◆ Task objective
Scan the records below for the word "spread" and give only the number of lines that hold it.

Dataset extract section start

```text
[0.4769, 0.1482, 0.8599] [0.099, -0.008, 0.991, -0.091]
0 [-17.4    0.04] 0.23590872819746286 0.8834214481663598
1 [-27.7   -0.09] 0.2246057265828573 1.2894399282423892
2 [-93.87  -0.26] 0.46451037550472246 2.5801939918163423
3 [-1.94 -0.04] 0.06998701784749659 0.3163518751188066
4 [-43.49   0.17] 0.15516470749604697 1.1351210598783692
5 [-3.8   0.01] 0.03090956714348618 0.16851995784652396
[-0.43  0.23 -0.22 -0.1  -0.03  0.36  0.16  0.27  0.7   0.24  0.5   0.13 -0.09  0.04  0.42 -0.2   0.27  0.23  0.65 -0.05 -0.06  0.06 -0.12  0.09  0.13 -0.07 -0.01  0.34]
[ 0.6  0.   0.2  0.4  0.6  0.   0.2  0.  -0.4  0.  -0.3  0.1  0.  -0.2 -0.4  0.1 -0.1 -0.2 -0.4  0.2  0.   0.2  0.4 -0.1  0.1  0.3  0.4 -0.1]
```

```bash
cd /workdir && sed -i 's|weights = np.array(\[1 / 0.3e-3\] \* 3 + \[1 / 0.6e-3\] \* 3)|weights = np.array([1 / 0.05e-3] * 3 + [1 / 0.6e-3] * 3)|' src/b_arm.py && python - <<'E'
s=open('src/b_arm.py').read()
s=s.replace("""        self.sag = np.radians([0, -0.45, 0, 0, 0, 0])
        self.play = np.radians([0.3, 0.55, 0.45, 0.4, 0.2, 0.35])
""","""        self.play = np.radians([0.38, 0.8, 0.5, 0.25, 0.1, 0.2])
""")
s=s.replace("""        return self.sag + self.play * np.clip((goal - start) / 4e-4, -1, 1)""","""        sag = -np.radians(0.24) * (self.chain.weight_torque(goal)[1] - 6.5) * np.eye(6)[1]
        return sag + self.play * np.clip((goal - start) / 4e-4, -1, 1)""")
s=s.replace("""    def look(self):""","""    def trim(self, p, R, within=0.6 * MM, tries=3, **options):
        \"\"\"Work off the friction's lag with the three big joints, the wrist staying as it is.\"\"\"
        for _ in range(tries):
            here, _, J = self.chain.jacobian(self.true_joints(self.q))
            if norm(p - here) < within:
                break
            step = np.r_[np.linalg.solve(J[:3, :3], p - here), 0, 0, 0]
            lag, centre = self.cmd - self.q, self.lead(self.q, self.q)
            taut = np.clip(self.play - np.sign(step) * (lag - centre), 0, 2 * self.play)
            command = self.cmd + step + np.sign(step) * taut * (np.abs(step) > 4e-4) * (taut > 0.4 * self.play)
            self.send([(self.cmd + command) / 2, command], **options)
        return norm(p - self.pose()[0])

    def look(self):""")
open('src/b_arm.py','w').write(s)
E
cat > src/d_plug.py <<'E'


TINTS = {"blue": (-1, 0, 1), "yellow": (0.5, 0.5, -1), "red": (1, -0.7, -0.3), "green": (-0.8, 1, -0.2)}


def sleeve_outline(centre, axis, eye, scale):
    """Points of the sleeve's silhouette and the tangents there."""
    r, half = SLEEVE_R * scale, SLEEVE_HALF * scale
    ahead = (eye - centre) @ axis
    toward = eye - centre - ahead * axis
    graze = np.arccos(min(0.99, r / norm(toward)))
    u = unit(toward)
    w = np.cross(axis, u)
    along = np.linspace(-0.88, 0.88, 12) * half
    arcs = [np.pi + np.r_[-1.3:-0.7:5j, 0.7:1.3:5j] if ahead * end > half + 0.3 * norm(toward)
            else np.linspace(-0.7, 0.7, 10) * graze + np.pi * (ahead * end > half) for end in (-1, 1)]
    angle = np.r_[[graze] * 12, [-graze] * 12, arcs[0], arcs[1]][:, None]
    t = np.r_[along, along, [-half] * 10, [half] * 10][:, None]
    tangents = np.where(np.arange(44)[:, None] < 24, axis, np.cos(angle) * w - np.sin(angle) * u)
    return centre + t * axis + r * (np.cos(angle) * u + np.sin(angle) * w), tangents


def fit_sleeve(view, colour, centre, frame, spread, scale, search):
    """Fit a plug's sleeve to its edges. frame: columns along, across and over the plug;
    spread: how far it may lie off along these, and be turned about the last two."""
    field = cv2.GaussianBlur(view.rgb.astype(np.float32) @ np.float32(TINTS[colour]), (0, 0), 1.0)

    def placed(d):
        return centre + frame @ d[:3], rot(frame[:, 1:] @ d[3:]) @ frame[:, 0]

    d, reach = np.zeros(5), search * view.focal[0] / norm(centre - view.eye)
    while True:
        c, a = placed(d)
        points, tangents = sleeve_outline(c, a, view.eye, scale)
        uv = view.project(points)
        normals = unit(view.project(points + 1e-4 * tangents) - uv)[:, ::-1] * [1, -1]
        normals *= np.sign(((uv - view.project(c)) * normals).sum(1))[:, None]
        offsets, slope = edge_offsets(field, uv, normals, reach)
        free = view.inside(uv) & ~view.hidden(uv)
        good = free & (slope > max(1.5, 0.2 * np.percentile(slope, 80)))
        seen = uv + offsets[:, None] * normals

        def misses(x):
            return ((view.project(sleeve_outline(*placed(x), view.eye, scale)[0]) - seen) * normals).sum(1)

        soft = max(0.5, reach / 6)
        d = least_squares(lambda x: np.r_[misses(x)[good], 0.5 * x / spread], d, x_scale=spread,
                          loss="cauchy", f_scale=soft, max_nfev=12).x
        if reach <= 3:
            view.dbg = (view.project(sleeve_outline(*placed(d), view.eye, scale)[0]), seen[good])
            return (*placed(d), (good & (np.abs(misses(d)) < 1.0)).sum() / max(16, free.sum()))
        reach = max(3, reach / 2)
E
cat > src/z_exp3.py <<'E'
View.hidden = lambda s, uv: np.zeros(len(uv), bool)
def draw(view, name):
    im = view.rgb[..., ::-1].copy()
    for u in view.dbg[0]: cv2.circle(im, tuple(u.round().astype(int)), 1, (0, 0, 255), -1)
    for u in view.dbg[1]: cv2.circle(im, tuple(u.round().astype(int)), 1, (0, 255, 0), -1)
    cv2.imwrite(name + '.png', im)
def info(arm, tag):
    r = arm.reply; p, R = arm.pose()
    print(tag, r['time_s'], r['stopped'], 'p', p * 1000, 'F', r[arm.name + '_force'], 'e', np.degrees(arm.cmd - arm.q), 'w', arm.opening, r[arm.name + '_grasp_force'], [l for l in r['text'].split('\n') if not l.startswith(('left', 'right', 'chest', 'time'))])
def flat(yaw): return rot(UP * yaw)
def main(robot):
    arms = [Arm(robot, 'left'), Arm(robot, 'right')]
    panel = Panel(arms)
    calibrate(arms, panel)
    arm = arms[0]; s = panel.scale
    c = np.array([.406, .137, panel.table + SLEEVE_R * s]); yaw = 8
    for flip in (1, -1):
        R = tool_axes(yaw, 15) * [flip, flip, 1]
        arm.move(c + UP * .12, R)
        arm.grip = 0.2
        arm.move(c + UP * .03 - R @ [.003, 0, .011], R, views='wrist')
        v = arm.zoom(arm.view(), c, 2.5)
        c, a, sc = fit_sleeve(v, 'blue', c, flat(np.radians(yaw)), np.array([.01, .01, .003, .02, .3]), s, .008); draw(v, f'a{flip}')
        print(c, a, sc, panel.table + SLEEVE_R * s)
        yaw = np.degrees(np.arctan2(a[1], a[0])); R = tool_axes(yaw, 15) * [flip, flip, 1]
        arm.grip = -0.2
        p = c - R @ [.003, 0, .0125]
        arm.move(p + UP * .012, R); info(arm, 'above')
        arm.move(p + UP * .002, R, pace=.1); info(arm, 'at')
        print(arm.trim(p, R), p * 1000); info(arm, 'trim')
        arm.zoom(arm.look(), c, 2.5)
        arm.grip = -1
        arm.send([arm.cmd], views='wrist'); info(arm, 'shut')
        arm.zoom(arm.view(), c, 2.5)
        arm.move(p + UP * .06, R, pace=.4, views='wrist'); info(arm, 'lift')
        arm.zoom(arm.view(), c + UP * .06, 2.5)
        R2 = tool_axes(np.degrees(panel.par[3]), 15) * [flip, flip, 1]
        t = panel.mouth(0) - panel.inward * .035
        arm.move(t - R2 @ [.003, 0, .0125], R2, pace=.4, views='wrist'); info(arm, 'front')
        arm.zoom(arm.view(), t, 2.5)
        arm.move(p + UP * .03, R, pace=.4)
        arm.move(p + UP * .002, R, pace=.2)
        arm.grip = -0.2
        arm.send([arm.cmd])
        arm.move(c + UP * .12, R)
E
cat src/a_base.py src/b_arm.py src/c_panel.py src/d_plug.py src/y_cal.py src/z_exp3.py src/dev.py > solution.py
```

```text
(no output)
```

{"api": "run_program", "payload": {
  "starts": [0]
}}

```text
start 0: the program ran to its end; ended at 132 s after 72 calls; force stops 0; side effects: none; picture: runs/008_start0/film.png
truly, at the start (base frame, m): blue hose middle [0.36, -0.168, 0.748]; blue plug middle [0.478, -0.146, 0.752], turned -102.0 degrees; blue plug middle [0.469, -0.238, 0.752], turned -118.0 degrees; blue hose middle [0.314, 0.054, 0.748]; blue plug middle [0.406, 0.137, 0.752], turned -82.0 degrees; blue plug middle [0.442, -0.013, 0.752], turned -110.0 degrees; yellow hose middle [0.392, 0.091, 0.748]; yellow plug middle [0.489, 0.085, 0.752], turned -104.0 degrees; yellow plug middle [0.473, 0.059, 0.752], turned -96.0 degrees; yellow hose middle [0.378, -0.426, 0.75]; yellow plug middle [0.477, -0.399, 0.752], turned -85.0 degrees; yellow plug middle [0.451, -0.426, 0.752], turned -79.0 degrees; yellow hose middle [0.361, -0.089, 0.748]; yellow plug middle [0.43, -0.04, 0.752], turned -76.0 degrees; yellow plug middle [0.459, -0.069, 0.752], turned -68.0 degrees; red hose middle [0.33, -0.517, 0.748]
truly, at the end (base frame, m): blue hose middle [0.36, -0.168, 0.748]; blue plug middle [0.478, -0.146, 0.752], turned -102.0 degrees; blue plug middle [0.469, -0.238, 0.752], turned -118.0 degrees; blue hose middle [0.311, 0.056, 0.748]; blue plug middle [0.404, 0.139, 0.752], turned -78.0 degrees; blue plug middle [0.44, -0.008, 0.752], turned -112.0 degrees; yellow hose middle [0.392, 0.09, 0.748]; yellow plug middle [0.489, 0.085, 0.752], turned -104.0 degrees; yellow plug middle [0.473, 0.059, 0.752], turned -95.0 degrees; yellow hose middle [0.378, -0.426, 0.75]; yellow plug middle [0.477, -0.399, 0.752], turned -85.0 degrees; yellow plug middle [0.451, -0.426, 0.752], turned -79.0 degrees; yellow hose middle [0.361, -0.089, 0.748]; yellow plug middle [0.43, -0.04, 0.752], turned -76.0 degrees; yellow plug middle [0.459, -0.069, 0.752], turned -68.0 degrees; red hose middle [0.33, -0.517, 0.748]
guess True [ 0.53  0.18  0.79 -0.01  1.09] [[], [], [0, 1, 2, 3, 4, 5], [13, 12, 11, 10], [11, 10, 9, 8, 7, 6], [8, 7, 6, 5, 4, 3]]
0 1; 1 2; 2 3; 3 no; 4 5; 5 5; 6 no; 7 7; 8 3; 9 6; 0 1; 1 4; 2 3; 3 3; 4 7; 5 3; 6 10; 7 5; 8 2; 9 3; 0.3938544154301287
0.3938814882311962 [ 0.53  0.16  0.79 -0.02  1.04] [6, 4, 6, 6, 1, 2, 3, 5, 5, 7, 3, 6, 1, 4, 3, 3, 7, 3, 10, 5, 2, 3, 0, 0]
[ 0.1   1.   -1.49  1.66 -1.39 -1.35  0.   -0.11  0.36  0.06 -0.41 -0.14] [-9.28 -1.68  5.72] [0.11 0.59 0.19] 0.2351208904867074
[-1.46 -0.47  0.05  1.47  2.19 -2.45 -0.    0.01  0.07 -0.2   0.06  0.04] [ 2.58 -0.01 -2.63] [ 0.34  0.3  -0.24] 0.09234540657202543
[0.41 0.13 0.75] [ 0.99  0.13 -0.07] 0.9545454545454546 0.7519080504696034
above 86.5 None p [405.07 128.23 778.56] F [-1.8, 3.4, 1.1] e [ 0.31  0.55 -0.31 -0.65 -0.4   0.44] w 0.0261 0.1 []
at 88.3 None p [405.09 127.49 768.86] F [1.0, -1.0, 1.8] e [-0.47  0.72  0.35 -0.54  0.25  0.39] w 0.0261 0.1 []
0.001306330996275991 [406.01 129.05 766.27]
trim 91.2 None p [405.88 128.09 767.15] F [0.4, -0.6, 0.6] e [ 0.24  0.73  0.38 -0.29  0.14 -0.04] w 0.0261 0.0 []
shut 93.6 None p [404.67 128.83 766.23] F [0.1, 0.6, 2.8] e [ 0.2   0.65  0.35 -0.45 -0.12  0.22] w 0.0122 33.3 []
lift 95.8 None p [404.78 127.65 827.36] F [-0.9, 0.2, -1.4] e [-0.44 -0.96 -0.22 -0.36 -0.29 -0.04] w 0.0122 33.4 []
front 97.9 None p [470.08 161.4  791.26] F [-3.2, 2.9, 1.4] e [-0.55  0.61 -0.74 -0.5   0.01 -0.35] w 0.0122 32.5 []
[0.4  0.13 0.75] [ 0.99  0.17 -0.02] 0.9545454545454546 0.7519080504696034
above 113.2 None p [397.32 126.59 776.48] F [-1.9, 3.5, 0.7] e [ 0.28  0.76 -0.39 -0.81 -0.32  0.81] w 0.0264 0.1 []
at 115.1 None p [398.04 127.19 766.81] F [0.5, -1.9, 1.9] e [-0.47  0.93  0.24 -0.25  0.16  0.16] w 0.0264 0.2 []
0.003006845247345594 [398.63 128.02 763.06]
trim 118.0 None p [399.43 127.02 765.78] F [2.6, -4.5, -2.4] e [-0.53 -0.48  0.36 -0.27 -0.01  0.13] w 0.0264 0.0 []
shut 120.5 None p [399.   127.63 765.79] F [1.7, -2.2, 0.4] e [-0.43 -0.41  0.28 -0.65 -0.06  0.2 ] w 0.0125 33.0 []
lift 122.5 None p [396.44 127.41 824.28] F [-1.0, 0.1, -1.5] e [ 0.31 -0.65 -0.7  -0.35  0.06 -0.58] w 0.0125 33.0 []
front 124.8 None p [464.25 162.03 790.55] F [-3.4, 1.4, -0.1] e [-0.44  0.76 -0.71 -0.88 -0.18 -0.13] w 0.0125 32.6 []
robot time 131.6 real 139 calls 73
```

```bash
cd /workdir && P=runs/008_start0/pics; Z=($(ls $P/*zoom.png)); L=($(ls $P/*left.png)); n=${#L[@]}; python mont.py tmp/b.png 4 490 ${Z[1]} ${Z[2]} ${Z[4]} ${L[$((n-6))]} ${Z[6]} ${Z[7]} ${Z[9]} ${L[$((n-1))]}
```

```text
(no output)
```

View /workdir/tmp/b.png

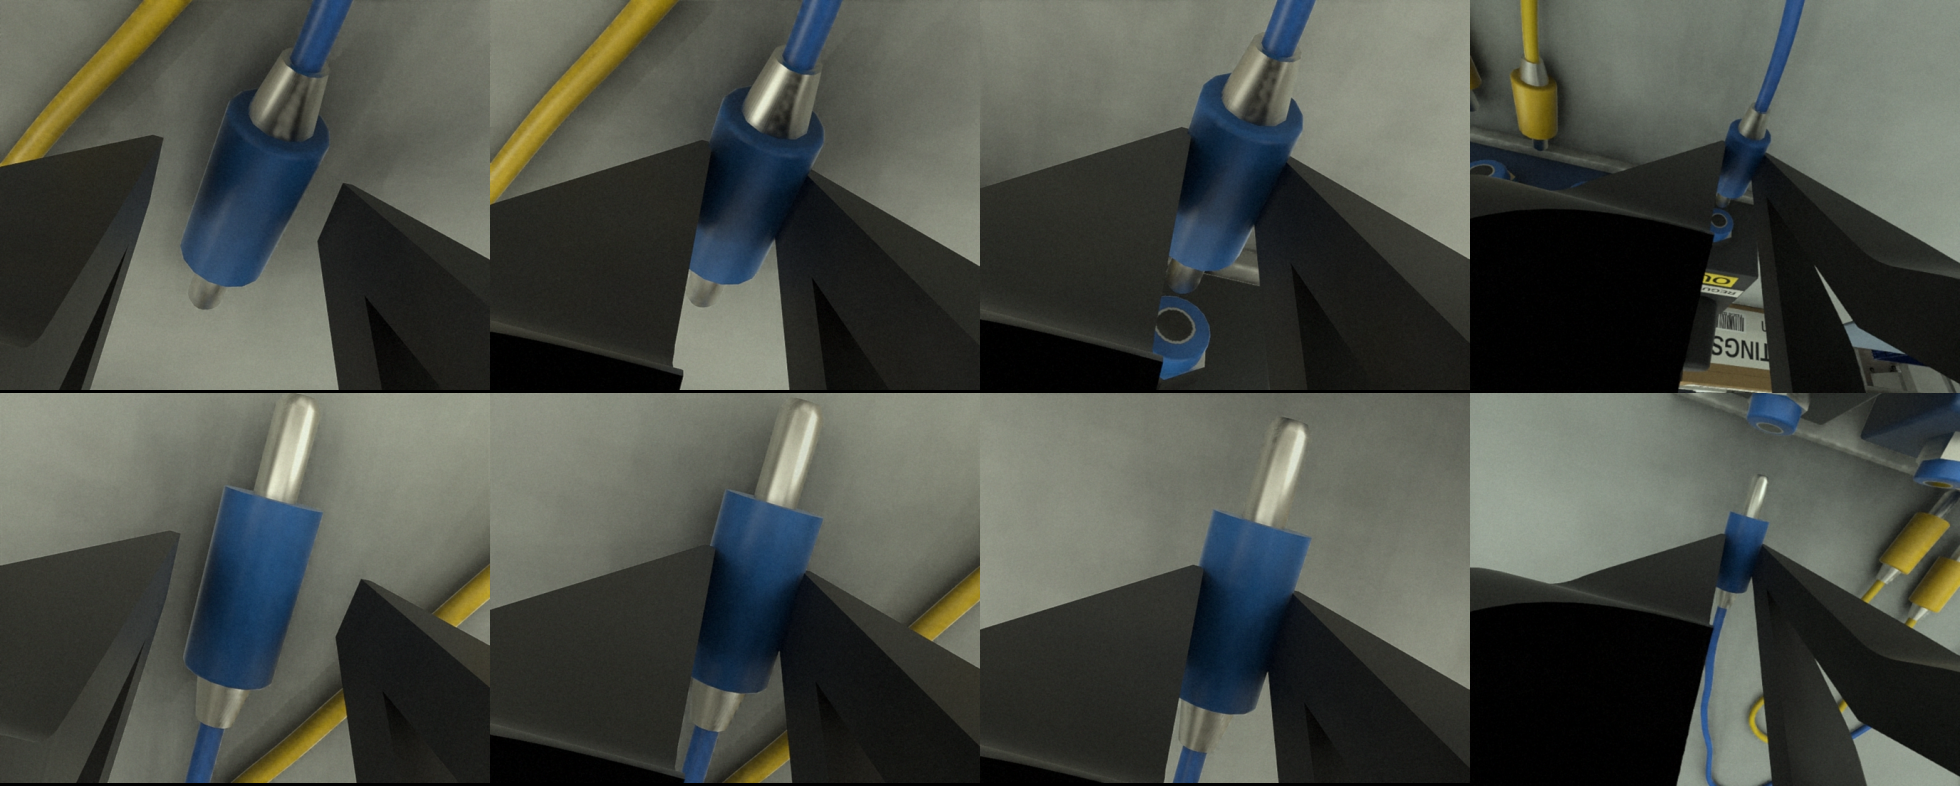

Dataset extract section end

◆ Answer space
3